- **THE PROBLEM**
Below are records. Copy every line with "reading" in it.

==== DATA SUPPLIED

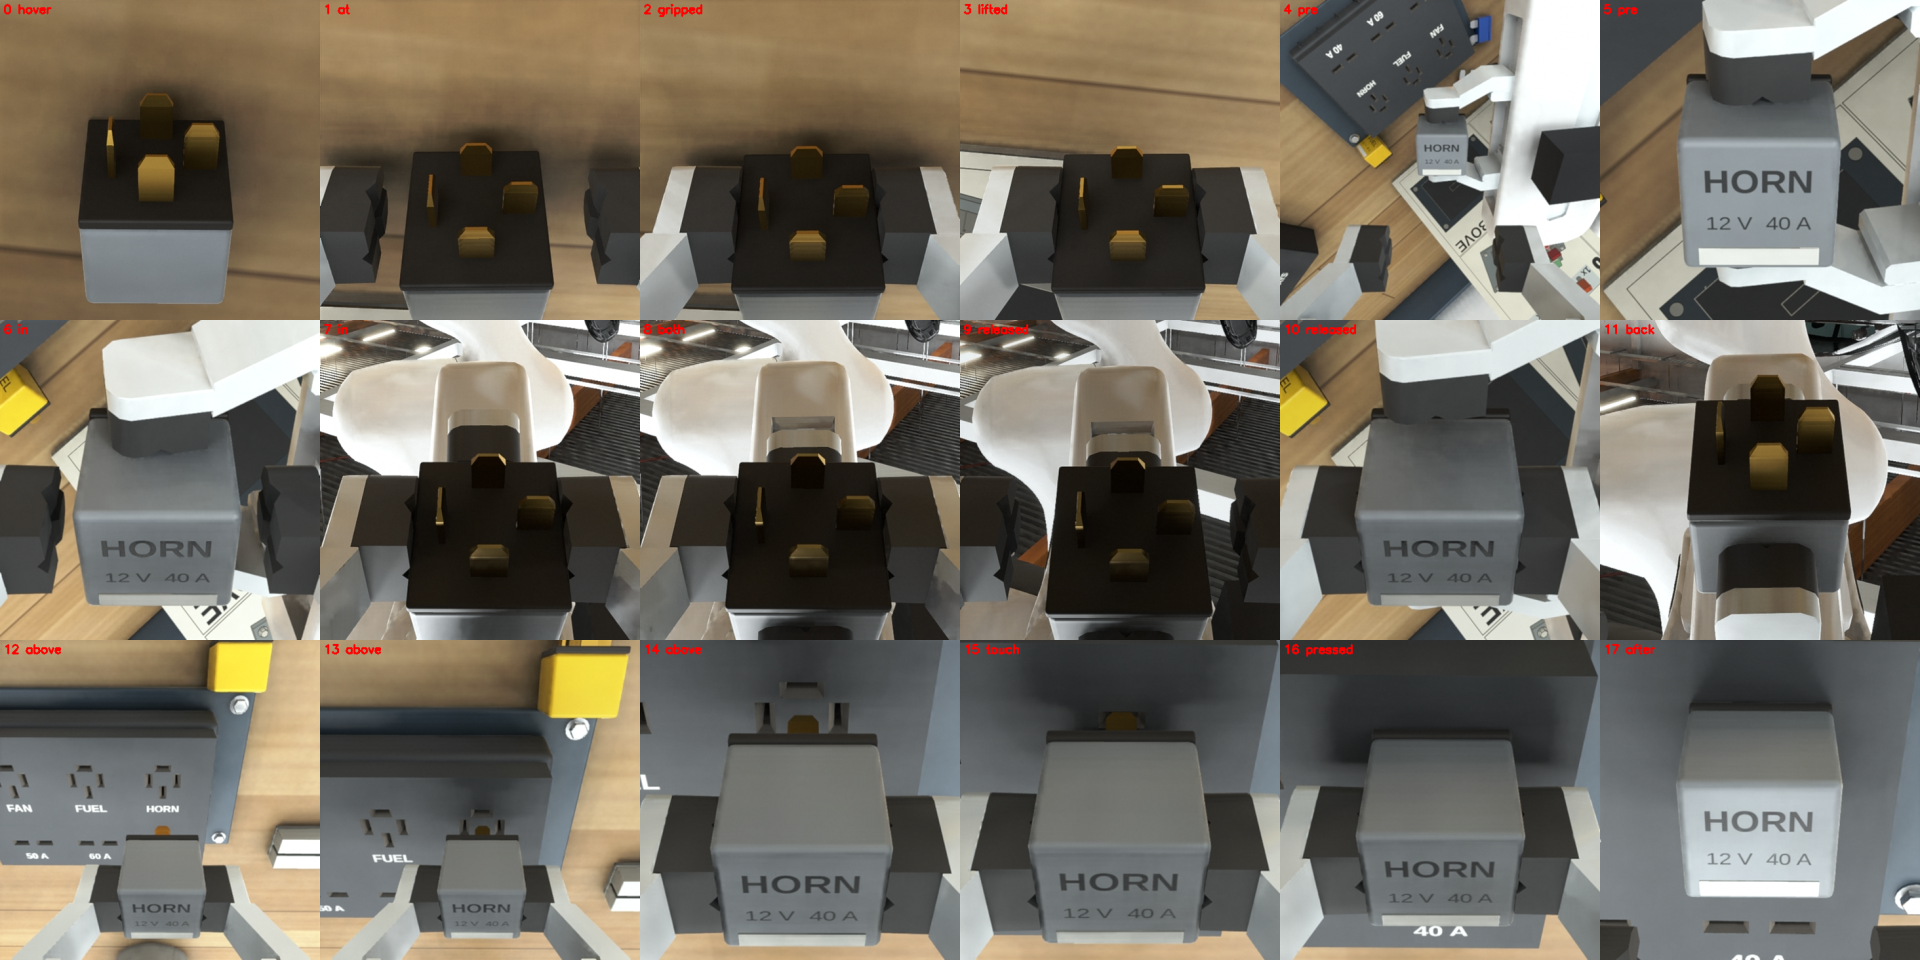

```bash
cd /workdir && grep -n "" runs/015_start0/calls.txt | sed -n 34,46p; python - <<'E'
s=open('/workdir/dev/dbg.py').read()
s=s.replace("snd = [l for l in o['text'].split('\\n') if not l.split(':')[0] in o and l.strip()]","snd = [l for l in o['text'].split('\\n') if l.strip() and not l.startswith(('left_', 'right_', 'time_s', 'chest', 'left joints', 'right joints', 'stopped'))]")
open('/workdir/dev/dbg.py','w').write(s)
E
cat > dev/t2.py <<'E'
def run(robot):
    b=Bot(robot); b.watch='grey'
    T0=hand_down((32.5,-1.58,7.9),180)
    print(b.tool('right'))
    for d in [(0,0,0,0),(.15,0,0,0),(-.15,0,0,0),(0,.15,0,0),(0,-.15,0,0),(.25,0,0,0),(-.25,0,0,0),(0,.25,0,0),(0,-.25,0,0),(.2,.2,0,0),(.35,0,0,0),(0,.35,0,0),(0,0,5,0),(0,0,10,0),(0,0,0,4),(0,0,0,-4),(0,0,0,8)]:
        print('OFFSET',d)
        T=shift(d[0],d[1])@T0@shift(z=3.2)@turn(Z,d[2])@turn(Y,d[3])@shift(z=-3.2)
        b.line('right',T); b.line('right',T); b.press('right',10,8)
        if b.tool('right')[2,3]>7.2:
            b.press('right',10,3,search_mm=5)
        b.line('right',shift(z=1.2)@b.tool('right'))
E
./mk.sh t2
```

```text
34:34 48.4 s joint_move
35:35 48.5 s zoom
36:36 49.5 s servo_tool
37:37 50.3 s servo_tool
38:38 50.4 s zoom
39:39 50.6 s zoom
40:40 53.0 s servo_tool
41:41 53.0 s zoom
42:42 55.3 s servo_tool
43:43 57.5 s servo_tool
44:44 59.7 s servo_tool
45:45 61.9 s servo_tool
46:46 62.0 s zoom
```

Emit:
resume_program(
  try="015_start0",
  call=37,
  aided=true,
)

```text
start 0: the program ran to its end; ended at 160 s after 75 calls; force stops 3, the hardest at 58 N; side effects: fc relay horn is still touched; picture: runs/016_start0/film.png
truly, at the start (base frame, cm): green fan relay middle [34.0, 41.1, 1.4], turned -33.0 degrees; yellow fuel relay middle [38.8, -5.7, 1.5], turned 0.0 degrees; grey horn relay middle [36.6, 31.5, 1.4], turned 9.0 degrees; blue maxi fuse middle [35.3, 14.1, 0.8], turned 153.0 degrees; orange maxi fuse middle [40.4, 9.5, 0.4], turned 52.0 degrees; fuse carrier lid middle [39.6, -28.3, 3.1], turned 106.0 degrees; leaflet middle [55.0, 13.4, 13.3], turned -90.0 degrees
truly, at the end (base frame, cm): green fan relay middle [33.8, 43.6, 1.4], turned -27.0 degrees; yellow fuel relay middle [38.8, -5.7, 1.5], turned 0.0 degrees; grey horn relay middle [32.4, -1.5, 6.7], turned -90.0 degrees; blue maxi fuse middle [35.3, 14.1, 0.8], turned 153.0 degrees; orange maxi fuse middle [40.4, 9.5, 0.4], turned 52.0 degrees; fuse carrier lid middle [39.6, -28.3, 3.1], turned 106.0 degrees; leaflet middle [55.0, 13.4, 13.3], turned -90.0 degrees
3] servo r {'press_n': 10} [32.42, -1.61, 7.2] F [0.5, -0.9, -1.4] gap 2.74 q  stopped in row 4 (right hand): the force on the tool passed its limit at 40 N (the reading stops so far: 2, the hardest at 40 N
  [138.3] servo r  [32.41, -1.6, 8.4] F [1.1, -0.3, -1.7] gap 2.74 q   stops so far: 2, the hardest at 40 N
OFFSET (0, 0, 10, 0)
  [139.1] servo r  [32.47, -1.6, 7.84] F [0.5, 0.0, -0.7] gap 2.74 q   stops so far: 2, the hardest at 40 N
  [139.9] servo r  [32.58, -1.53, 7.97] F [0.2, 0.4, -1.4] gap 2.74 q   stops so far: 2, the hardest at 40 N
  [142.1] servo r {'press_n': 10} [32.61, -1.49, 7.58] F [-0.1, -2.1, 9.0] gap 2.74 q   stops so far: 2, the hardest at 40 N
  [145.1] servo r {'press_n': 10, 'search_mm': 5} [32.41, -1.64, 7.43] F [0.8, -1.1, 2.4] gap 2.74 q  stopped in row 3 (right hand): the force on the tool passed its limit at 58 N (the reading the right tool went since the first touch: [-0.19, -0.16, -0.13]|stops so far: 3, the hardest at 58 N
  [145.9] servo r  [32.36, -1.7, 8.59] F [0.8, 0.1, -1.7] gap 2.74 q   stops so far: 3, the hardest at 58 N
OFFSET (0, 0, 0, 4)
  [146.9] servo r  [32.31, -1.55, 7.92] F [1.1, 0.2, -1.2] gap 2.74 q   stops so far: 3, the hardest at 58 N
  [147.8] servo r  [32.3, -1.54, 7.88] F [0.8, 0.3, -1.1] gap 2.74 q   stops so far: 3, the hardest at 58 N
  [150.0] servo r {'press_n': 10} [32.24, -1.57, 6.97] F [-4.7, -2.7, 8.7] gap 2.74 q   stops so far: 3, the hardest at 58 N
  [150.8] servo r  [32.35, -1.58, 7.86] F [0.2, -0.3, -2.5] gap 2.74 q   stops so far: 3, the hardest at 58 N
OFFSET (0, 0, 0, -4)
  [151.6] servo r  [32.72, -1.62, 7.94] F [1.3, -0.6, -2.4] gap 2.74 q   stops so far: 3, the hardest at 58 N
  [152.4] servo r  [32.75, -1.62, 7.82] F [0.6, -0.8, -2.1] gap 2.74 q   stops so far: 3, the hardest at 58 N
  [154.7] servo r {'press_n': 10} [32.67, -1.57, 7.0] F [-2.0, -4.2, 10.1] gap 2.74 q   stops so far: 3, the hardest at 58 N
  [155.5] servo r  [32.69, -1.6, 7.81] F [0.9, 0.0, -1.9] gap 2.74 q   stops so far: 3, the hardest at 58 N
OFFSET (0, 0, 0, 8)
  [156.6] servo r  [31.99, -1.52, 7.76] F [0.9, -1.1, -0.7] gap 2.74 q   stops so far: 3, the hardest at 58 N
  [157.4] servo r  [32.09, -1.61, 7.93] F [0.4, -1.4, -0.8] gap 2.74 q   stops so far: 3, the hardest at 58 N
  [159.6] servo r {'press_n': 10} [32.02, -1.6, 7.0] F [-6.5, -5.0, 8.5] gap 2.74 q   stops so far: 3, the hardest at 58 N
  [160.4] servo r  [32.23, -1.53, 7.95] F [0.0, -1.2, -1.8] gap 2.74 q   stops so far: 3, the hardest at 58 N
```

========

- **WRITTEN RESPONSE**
3] servo r {'press_n': 10} [32.42, -1.61, 7.2] F [0.5, -0.9, -1.4] gap 2.74 q  stopped in row 4 (right hand): the force on the tool passed its limit at 40 N (the reading stops so far: 2, the hardest at 40 N
  [145.1] servo r {'press_n': 10, 'search_mm': 5} [32.41, -1.64, 7.43] F [0.8, -1.1, 2.4] gap 2.74 q  stopped in row 3 (right hand): the force on the tool passed its limit at 58 N (the reading the right tool went since the first touch: [-0.19, -0.16, -0.13]|stops so far: 3, the hardest at 58 N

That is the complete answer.